I think that some of what holds me back from engaging with the garden is fear of a lack of competence. We are both amateurs when it comes to gardening. Until I wrote my novel about a gardener, I knew nothing about gardens. My research for the book included interviewing lovely old gardeners, learning the names of plants and visiting beautiful gardens around the country. I fell in love with them and started to plant bulbs or grow veg, but there is so much to learn. Especially when we first moved in and we had volunteers who knew much more than we did, I was afraid of getting it wrong and seeming like a fool.

As I actually engage with the work, I remember that I can make a difference to how the garden looks. I can weed the vegetable patch and use the secateurs to snip off all the spent flower heads. I can move the existing peonies and pinks around in this flower bed like rearranging furniture, and make a decision about where to place the new rose campion from Dawn. I can even wield the electric hedge trimmer! I will continue to make mistakes, but this is how we learn, and in a garden even the worst losses are eventually redeemable.

At the end of the week, I feel immensely satisfied with how different the garden looks. Yes, there is still a lot to do, but that is the nature of living here (or anywhere). I trust that I or others will contribute their time in the future to tackle the long weedy bed at the bottom, and the many tangled and brambly corners that need attention. If they don’t, well – those areas of the garden will just stay messy.

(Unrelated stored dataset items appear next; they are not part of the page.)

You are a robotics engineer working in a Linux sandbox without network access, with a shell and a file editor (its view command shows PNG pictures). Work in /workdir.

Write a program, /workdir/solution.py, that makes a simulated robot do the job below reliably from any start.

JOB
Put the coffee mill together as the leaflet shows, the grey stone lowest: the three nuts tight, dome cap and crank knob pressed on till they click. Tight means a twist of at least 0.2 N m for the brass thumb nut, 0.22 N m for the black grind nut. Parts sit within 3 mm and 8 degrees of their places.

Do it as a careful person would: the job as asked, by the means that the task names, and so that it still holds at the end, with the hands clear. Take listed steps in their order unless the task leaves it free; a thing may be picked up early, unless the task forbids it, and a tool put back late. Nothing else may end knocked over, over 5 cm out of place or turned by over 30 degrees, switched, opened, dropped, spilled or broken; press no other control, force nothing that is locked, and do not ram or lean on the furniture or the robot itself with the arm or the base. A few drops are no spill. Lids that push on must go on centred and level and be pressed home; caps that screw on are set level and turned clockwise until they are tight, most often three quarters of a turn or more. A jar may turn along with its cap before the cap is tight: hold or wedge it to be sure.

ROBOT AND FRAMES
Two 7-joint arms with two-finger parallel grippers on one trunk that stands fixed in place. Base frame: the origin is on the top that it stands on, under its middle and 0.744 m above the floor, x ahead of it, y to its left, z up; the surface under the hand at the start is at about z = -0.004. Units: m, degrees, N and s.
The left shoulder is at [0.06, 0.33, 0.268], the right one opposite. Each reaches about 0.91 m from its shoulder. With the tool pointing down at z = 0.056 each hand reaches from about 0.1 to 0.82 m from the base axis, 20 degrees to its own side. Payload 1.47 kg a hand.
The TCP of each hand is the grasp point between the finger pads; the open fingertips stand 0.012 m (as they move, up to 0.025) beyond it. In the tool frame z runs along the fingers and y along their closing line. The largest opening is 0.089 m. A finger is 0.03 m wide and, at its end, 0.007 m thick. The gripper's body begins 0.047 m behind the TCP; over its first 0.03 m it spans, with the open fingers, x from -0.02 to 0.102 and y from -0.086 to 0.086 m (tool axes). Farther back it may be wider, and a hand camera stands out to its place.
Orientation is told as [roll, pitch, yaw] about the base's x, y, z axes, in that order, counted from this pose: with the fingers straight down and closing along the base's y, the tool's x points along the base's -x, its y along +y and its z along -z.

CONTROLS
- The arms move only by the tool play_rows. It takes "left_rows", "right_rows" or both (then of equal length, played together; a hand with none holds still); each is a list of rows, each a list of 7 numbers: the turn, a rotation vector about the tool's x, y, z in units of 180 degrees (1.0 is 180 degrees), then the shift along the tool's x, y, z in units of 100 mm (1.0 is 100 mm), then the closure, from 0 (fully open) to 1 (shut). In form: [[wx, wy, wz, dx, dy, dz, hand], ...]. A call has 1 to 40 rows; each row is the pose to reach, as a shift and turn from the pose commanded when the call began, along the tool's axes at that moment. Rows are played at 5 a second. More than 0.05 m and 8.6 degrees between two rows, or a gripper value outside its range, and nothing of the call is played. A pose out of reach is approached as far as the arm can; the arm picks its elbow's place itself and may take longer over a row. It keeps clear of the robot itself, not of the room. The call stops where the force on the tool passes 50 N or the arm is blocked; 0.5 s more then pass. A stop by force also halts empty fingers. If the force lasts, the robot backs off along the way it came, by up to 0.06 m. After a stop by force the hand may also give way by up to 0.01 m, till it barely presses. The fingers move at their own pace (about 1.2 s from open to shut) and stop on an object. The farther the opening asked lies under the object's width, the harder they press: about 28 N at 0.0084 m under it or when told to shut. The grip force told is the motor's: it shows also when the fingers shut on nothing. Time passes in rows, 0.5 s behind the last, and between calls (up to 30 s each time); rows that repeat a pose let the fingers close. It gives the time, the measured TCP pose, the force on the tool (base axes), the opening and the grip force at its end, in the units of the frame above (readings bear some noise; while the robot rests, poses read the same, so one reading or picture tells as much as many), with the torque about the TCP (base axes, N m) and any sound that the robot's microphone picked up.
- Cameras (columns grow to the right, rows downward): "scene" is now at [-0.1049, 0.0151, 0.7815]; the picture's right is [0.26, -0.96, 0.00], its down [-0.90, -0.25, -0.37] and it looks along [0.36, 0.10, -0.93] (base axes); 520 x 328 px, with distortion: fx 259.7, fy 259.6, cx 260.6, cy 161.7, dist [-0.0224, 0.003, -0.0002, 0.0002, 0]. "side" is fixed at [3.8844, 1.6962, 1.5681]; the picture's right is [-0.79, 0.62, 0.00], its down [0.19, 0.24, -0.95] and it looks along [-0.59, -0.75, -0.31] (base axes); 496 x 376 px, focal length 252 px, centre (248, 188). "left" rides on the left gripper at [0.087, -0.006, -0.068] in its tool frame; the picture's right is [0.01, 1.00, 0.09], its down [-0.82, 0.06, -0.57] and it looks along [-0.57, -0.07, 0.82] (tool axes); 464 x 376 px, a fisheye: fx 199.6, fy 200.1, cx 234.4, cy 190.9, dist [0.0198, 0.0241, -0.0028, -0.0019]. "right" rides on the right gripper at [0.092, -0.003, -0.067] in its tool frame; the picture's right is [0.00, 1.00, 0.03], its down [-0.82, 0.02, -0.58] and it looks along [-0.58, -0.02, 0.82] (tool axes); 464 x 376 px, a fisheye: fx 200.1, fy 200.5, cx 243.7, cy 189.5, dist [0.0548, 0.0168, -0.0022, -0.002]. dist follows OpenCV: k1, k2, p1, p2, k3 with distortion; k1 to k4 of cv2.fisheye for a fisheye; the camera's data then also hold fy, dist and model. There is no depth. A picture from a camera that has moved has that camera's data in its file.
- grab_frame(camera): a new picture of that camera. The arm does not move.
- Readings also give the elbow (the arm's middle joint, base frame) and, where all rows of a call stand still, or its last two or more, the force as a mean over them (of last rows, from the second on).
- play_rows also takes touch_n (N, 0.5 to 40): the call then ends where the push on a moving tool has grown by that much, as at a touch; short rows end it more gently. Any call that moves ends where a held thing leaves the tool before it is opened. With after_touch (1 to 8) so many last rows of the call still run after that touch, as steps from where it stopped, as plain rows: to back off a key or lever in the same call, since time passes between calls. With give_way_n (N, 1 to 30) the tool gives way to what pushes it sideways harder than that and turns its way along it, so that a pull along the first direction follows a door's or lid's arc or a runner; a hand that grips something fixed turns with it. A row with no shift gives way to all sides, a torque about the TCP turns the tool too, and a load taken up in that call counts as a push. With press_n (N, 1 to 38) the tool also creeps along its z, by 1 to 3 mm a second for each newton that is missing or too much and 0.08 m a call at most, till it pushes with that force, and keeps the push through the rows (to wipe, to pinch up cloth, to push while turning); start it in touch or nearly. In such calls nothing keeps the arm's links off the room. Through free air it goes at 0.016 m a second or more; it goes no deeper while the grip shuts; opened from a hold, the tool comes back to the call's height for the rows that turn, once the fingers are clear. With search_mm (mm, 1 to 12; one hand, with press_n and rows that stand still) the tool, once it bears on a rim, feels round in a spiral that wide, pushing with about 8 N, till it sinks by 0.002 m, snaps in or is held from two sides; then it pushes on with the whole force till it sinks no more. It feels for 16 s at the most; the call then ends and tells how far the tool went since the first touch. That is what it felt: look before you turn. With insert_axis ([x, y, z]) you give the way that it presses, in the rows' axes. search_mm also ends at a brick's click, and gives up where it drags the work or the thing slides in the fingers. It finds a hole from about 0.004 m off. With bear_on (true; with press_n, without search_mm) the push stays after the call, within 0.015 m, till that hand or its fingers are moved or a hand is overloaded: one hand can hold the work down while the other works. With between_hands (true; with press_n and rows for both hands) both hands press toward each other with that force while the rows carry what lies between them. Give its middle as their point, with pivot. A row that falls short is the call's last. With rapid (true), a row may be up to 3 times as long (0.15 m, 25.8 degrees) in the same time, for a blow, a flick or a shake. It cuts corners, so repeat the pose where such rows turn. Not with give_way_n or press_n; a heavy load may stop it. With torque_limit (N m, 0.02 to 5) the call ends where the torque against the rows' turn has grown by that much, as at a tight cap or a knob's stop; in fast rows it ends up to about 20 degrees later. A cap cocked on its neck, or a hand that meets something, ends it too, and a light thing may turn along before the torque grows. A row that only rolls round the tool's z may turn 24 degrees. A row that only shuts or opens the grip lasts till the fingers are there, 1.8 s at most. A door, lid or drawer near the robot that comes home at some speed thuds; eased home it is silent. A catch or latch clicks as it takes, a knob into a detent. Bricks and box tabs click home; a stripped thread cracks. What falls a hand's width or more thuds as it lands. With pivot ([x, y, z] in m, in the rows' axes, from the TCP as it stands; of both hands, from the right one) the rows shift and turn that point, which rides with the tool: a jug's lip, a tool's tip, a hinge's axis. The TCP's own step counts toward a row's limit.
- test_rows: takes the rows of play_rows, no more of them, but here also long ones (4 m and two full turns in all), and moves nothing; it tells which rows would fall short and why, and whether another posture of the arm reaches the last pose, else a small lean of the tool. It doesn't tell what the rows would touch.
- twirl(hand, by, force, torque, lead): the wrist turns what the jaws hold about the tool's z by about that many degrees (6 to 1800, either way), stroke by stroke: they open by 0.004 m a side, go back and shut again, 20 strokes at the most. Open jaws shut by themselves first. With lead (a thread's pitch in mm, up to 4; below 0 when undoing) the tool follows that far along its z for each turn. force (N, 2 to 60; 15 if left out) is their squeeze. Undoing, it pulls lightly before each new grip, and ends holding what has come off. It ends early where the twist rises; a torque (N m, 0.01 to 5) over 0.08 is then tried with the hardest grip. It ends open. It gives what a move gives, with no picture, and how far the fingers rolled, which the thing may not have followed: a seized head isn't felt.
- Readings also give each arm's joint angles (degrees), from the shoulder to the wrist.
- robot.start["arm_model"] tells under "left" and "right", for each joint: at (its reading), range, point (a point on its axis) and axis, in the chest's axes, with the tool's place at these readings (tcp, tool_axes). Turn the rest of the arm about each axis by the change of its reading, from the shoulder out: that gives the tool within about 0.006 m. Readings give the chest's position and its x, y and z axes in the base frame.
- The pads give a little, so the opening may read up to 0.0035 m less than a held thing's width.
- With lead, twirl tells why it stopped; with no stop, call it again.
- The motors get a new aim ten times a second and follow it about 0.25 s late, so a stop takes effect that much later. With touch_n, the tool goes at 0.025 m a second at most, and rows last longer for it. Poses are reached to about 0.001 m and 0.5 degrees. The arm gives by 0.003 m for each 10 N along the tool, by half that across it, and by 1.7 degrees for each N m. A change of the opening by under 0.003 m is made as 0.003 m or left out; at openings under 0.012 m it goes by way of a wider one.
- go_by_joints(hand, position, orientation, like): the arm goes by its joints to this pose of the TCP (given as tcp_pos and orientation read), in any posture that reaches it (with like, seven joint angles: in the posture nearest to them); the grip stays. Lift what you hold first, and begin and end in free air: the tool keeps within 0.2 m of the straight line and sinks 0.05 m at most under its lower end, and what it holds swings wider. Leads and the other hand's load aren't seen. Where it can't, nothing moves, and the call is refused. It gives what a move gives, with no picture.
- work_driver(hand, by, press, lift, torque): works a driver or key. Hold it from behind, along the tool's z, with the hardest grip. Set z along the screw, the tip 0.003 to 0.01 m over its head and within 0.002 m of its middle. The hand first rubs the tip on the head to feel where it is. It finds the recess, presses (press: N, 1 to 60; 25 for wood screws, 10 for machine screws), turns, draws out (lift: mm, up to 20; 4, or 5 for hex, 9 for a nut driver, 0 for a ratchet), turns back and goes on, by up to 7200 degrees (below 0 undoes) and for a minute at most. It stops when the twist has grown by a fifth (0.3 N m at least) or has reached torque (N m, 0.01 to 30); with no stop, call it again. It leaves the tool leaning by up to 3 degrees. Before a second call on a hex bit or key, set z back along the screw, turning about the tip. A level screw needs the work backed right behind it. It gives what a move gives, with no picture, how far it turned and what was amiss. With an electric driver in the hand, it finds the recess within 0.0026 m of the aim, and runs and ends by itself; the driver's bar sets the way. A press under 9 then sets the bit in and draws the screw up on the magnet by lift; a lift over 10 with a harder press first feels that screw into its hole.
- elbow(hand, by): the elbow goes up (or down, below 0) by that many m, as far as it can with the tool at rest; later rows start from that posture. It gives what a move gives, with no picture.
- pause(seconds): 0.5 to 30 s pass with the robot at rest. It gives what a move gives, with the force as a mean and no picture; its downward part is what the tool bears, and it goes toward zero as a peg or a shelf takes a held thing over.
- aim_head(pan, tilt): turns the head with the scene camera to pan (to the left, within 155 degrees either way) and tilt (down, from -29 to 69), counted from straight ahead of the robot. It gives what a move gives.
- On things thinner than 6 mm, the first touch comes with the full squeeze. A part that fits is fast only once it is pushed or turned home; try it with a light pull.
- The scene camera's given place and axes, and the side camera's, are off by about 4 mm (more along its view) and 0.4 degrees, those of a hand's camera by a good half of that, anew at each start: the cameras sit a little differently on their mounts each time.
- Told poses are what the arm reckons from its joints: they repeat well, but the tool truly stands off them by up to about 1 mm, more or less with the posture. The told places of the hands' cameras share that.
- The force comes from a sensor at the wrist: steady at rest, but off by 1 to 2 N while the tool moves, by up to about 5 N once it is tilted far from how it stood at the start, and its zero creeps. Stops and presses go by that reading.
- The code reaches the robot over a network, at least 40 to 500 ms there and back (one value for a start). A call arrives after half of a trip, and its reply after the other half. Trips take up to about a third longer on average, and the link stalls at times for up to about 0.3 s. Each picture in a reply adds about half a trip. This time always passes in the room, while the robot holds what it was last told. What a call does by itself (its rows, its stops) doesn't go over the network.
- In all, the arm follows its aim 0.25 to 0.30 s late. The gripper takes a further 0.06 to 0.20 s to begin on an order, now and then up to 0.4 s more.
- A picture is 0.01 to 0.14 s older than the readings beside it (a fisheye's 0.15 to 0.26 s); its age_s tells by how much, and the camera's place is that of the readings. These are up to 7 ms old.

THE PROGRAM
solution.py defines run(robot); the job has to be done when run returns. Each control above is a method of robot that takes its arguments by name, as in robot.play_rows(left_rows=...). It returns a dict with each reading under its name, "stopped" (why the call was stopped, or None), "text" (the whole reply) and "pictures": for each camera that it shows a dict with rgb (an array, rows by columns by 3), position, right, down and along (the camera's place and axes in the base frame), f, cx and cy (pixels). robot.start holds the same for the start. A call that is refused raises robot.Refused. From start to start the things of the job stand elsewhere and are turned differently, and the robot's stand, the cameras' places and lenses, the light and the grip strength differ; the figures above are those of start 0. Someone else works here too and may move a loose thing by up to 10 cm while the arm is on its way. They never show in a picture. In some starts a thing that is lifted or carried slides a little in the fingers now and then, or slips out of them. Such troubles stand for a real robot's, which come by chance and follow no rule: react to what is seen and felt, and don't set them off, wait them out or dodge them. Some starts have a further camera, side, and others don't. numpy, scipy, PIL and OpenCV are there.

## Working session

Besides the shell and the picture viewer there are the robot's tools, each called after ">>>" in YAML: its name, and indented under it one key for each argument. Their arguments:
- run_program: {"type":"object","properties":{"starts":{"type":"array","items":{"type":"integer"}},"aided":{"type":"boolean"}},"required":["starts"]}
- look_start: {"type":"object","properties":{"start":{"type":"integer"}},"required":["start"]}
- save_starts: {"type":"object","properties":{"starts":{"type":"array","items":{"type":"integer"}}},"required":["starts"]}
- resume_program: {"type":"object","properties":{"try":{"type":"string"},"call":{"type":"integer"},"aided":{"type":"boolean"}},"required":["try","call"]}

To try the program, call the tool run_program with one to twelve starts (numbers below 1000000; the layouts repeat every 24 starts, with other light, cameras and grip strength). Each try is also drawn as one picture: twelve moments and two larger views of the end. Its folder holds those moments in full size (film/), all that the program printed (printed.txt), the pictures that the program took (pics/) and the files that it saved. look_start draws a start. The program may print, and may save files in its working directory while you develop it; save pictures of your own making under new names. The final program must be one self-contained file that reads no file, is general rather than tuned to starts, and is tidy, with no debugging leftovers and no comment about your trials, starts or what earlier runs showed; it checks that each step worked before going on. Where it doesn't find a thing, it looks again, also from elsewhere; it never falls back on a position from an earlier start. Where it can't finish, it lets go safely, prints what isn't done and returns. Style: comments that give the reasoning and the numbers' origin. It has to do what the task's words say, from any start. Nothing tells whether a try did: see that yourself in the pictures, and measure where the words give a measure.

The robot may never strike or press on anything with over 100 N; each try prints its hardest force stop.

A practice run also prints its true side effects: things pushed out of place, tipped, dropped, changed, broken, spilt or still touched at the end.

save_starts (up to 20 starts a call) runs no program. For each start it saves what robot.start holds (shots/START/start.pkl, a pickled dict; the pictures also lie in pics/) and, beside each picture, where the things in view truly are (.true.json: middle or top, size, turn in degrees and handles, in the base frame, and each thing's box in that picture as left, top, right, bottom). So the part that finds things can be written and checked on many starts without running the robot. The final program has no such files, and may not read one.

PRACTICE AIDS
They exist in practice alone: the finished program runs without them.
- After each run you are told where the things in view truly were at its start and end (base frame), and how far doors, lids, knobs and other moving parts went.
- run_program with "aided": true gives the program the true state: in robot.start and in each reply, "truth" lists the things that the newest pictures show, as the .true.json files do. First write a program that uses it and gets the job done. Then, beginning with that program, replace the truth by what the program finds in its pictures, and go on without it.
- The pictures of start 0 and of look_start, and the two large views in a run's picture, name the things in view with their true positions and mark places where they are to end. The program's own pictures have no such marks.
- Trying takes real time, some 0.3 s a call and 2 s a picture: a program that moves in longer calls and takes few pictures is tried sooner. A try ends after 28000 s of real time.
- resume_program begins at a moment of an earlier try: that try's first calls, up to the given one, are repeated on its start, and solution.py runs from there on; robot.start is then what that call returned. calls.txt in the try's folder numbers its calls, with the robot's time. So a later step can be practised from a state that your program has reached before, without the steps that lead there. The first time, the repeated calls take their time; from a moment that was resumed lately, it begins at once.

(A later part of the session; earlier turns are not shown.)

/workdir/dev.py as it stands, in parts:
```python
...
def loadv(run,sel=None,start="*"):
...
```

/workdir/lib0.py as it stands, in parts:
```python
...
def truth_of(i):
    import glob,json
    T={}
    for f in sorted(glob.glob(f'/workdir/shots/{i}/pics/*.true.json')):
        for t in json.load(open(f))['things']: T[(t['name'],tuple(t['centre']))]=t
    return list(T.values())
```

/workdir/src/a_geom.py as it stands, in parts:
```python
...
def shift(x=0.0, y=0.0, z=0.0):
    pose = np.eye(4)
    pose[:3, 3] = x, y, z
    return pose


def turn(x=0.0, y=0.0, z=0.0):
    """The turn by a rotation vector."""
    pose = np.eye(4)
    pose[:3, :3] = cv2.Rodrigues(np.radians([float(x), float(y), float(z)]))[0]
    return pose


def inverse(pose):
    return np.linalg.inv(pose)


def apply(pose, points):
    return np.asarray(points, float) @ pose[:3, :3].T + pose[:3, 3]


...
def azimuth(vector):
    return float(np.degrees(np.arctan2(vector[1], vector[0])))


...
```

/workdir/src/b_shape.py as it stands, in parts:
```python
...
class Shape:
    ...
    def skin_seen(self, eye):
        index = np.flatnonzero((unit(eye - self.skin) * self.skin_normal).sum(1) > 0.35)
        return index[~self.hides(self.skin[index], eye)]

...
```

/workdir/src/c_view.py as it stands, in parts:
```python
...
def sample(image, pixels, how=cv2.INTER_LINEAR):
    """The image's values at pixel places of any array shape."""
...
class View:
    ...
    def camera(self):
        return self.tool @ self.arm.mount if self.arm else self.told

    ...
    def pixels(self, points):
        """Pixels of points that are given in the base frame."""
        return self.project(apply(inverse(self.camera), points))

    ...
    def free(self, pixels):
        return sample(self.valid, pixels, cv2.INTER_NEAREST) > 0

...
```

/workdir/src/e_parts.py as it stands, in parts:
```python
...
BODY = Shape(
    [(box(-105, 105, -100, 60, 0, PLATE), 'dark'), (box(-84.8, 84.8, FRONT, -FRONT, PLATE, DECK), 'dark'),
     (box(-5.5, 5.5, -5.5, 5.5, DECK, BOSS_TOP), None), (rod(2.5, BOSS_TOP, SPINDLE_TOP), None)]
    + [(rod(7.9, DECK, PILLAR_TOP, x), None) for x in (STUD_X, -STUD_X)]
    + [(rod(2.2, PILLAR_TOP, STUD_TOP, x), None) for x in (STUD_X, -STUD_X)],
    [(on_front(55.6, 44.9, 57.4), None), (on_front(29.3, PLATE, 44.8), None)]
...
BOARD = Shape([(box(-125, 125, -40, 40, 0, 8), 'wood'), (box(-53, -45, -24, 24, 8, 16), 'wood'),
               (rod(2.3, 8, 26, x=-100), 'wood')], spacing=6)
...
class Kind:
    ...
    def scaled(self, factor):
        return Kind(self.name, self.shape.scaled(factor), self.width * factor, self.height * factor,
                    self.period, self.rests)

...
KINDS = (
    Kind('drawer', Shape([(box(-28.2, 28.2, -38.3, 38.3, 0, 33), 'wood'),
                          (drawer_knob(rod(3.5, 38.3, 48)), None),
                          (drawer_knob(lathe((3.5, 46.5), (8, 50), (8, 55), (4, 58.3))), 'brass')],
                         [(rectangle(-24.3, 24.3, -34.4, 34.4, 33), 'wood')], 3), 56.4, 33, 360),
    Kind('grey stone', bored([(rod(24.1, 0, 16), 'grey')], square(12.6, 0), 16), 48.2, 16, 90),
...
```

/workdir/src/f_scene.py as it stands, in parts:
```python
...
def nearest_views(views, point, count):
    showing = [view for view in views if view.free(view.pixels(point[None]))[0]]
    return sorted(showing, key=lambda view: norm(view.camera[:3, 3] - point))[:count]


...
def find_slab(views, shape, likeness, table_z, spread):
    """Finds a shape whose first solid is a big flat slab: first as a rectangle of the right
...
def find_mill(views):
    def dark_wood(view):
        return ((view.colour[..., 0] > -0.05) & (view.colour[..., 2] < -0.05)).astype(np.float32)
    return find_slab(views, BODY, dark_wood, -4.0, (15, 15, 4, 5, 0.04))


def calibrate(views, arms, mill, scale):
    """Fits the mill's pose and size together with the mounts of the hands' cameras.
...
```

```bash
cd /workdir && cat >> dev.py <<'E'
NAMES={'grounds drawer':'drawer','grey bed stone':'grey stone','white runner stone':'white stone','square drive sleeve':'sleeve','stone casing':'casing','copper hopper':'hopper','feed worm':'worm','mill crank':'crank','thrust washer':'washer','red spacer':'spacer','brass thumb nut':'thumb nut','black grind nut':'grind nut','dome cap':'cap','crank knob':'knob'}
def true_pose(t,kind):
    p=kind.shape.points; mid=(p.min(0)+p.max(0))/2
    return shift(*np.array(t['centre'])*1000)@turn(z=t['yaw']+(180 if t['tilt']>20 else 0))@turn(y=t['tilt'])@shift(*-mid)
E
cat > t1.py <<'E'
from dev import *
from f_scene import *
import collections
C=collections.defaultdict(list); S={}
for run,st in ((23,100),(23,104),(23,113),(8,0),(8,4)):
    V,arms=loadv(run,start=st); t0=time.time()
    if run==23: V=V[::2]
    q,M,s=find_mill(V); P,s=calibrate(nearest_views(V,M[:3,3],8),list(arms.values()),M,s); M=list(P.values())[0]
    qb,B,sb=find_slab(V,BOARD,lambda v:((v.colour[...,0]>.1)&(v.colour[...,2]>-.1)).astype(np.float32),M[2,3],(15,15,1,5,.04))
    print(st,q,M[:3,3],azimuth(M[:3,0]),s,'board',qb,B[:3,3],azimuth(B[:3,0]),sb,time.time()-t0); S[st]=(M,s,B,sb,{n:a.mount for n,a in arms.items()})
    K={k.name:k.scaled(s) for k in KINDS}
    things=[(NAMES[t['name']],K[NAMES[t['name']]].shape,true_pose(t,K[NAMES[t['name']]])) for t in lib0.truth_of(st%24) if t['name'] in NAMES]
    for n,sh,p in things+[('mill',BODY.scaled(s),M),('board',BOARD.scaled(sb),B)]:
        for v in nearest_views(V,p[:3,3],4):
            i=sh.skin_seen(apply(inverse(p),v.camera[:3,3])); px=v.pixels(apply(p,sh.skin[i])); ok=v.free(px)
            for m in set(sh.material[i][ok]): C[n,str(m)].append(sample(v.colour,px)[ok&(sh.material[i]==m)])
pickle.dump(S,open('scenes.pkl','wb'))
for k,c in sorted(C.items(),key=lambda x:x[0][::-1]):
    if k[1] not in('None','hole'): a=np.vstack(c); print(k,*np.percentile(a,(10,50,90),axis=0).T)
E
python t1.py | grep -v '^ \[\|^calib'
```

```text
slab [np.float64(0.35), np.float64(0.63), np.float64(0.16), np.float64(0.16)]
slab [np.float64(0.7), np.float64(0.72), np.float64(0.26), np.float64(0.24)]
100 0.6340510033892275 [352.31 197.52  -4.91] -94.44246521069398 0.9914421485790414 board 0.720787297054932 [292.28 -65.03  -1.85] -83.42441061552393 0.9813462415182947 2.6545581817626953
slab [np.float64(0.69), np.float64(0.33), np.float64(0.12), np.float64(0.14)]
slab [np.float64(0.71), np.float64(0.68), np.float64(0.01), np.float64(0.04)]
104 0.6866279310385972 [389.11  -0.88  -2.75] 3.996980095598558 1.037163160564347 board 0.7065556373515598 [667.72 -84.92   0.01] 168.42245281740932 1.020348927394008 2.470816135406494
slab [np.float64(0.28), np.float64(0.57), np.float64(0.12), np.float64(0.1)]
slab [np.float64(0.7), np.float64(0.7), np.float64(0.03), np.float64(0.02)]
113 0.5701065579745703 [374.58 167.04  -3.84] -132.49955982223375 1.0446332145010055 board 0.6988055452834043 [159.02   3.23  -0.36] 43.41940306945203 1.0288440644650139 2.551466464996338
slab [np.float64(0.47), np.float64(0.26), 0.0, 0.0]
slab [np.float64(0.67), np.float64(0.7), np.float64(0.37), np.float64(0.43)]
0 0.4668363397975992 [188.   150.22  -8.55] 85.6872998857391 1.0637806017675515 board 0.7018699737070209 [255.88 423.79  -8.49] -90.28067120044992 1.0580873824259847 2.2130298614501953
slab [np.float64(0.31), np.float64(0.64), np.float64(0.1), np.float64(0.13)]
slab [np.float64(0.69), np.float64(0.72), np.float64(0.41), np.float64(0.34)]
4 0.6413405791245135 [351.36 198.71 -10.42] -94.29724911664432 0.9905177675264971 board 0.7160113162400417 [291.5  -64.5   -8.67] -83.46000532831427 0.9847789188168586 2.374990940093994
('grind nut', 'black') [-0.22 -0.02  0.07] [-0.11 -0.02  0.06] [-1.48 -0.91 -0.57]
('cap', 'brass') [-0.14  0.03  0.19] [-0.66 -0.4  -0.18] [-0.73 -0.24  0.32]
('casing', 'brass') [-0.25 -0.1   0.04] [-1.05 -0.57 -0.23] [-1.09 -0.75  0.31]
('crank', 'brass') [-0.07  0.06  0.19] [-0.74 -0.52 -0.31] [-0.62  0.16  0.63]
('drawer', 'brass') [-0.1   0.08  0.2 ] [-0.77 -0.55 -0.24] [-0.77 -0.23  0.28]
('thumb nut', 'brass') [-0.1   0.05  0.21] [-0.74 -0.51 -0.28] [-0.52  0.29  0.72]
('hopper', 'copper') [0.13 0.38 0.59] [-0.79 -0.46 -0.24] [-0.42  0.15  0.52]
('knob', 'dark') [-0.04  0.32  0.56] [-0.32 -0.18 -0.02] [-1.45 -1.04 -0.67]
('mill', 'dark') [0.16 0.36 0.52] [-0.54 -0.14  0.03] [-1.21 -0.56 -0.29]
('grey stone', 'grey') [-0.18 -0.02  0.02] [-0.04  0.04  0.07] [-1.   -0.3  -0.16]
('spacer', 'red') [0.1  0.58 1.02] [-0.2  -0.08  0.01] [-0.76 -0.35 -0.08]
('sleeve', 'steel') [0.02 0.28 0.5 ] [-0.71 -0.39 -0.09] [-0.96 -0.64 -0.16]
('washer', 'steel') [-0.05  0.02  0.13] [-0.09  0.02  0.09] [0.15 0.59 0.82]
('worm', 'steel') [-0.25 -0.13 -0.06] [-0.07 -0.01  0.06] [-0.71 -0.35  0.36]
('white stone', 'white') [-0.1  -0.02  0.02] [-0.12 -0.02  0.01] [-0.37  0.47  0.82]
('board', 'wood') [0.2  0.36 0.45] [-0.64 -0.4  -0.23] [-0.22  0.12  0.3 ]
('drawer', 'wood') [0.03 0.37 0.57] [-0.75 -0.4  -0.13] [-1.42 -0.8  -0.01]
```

The best thing about being out in the garden is knowing that I am tending it for the Buddha. I feel this especially when I am working close to one of our garden rupas – spreading rich compost around the bright red geraniums at the feet of the stone wall Buddha, or sweeping leaves from the arch where the big Buddha lives. All the work I do in the garden is for the Buddha – for this temple, and for the people who use it. I know that it makes the Buddha happy to see anyone taking care of anything – and it makes me happy to know that I’m making him happy.

At my best, all the work I do is an offering to the Buddha – writing this blog, cleaning the cat bowls, sending birthday cards, thanking whoever has volunteered to wash up the mugs after our Buddhist services. When I catch myself feeling resentful about this or that, it helps to remember that I’m not really doing it for myself. If it’s all an offering, then it doesn’t matter if we get what we think we want in return or not.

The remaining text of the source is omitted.